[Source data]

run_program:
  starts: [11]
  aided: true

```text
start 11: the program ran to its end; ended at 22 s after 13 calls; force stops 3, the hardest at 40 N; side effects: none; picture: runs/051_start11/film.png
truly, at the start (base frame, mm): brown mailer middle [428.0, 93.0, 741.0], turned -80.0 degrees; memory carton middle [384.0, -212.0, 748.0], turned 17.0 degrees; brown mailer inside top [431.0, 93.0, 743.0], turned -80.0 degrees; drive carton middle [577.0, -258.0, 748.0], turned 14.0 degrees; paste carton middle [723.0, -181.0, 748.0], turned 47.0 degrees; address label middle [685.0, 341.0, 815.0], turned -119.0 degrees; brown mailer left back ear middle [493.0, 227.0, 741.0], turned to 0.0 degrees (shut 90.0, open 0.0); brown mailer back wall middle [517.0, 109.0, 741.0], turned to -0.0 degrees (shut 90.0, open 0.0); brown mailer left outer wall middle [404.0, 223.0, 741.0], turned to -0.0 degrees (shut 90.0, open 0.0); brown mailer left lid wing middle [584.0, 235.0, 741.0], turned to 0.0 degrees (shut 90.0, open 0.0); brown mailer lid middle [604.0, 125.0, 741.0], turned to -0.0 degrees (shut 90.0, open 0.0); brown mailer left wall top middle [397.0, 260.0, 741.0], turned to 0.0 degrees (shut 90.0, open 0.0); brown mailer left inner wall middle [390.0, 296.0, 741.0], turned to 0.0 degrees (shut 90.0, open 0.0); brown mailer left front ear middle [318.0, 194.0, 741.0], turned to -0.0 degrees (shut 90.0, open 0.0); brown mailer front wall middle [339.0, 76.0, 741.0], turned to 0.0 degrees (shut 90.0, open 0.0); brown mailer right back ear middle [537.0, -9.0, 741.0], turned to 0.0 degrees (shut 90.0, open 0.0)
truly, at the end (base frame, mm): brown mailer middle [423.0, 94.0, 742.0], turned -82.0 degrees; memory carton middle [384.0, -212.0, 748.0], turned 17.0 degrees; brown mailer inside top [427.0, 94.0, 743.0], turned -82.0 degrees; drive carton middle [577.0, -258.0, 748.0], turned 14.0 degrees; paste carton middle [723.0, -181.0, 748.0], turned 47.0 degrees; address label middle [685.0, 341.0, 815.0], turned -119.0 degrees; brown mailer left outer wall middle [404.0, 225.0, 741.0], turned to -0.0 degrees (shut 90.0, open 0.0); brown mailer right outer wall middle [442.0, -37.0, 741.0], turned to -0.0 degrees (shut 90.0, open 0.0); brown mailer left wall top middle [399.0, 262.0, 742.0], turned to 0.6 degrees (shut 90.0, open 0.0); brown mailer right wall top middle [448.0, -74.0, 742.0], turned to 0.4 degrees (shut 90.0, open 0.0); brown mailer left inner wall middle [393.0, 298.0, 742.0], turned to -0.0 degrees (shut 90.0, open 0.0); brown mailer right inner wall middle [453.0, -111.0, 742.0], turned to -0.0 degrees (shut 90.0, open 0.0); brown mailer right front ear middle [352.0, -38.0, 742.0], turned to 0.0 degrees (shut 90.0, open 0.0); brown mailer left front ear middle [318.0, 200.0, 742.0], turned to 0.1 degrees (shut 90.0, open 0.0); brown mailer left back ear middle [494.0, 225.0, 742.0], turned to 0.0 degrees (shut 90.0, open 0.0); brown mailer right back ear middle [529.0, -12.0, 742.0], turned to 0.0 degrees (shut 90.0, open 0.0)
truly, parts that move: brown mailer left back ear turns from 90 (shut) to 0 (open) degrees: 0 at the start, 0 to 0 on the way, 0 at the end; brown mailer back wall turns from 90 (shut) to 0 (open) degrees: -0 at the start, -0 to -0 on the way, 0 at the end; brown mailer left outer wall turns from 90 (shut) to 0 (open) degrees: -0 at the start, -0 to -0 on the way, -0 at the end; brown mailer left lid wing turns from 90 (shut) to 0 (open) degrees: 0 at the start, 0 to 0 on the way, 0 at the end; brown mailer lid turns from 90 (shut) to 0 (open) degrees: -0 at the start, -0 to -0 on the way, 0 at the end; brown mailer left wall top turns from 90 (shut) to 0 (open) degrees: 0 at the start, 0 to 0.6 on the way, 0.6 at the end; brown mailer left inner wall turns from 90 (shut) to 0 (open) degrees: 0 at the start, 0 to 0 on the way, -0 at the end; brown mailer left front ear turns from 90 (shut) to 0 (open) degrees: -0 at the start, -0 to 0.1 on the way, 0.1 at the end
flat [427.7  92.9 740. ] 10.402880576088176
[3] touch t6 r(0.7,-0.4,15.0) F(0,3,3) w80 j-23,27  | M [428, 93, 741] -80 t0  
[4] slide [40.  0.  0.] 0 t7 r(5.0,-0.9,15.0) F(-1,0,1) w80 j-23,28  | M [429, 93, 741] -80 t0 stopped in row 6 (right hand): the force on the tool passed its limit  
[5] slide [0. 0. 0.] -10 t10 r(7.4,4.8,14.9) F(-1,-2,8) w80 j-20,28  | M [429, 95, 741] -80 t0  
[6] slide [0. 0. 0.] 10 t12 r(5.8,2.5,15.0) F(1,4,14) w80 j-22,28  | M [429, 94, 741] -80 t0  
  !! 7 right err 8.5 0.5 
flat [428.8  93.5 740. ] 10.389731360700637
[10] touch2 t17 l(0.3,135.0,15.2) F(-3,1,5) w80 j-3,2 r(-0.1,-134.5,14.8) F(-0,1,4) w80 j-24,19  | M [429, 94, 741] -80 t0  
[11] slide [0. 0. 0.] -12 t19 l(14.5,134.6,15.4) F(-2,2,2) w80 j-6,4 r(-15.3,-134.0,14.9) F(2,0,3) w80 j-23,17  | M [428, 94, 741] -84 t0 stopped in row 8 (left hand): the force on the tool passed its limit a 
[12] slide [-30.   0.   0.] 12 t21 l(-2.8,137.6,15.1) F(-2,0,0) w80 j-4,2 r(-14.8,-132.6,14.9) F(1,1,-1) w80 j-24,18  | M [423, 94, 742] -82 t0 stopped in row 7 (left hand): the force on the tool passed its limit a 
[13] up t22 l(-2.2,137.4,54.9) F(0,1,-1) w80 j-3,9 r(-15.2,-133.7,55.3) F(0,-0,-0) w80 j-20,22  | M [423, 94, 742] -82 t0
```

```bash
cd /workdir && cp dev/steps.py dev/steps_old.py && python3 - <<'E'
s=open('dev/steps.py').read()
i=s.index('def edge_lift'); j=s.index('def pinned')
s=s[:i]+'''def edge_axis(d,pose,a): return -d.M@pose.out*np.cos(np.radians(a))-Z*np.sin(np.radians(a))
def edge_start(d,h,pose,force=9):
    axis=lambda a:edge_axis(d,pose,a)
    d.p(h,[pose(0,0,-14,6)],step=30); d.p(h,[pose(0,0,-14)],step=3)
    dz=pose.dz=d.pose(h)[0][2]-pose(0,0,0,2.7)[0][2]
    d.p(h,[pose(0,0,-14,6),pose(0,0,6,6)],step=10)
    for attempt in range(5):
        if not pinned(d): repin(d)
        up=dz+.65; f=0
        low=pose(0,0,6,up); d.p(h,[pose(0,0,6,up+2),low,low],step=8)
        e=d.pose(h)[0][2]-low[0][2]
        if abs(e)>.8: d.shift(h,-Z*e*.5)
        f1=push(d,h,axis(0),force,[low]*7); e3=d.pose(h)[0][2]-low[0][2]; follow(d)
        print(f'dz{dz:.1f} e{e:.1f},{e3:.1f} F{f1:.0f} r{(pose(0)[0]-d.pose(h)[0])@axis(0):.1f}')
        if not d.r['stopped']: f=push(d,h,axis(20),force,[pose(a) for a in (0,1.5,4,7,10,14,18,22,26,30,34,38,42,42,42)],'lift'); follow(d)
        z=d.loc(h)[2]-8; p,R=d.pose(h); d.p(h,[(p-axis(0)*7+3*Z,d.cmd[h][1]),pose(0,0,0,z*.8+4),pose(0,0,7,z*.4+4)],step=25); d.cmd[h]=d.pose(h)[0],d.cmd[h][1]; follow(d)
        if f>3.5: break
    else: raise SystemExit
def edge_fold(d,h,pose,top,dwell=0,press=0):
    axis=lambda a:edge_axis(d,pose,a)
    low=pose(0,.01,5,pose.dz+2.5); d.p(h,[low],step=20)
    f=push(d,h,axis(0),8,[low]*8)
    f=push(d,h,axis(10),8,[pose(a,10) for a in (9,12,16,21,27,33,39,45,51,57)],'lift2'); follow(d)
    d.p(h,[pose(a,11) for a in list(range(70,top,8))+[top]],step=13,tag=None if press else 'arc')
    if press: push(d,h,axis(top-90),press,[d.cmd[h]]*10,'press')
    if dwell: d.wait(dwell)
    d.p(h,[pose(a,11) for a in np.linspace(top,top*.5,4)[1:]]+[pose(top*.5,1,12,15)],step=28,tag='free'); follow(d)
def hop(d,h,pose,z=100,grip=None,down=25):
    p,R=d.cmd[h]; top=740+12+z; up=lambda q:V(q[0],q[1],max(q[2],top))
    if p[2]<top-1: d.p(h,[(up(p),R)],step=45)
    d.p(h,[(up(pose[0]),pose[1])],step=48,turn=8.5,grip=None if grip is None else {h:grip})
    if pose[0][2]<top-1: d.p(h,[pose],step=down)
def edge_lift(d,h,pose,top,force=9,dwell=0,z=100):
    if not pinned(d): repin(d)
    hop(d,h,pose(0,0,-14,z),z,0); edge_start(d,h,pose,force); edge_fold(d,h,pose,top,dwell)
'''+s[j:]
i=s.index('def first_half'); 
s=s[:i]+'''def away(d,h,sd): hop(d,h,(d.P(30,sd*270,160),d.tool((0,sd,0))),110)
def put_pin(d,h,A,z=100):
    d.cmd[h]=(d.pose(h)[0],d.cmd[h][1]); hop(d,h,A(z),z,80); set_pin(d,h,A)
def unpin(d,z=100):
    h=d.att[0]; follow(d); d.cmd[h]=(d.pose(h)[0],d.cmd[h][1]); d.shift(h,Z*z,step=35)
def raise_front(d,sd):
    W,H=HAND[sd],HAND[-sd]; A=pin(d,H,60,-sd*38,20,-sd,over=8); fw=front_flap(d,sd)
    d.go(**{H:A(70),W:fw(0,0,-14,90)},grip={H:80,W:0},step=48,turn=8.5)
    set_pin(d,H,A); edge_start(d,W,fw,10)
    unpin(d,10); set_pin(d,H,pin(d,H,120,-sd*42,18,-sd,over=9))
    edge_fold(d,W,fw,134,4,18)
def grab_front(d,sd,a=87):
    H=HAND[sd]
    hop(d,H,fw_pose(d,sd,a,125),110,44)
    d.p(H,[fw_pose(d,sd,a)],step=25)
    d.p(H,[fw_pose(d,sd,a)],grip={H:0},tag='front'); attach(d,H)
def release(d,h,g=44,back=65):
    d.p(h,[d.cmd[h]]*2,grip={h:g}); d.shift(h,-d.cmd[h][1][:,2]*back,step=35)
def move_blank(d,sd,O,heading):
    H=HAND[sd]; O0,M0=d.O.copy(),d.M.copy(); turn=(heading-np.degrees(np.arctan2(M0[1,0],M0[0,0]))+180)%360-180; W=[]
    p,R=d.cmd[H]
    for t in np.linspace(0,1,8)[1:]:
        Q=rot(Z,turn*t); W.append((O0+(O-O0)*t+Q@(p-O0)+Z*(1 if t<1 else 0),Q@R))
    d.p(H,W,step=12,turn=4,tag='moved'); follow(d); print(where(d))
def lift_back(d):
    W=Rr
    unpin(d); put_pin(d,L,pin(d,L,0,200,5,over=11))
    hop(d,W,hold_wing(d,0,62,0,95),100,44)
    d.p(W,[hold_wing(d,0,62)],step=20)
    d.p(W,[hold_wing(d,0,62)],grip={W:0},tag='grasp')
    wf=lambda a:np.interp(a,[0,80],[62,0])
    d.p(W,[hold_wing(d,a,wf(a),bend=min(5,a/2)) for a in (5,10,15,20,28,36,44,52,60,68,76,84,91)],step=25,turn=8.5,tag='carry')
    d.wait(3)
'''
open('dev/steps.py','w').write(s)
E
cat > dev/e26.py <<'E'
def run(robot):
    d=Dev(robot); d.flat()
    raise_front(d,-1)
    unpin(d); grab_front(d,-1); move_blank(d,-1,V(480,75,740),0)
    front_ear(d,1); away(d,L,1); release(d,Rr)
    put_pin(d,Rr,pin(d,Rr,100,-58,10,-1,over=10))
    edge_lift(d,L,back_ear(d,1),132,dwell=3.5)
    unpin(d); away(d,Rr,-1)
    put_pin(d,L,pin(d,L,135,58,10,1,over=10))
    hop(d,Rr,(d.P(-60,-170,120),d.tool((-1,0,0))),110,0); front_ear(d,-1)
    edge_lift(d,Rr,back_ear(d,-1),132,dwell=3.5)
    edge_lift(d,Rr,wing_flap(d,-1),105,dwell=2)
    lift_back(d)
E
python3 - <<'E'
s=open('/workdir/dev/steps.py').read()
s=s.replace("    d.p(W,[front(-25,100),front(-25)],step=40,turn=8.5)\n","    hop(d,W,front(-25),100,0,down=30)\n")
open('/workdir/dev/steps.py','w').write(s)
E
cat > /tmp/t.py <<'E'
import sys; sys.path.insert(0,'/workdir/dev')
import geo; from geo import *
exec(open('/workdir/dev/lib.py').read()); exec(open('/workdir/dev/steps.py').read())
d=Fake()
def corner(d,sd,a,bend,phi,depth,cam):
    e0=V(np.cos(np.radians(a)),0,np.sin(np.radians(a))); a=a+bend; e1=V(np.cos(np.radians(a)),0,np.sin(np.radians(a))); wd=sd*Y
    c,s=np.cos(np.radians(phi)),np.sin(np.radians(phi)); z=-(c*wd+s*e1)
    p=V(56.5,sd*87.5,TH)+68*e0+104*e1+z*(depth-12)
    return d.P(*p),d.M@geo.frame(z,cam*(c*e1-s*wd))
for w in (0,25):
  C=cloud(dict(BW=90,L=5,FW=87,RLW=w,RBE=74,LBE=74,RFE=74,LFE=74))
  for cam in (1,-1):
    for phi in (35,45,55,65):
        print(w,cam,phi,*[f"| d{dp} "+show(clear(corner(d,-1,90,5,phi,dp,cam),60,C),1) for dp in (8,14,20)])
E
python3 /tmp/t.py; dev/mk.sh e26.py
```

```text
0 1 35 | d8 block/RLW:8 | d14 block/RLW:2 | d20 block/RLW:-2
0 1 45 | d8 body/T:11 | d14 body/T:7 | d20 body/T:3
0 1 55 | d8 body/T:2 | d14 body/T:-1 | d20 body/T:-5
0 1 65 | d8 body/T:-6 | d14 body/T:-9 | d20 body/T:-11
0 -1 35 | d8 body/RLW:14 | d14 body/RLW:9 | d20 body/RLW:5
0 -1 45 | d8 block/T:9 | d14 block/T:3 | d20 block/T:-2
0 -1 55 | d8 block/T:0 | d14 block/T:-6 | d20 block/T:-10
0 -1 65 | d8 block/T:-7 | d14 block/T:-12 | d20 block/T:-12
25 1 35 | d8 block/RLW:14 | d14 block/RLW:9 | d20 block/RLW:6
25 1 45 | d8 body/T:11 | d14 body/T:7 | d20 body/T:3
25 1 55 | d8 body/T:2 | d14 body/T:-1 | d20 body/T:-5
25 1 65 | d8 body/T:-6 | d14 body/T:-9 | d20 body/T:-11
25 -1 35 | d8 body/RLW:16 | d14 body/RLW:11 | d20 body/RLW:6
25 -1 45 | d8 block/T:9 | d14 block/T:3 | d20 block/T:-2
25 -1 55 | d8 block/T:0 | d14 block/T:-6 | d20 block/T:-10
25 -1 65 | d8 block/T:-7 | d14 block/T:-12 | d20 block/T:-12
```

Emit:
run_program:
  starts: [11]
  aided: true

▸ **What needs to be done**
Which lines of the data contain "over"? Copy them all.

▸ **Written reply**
    W,H=HAND[sd],HAND[-sd]; A=pin(d,H,60,-sd*38,20,-sd,over=8); fw=front_flap(d,sd)
    unpin(d,10); set_pin(d,H,pin(d,H,120,-sd*42,18,-sd,over=9))
    unpin(d); put_pin(d,L,pin(d,L,0,200,5,over=11))
    put_pin(d,Rr,pin(d,Rr,100,-58,10,-1,over=10))
    put_pin(d,L,pin(d,L,135,58,10,1,over=10))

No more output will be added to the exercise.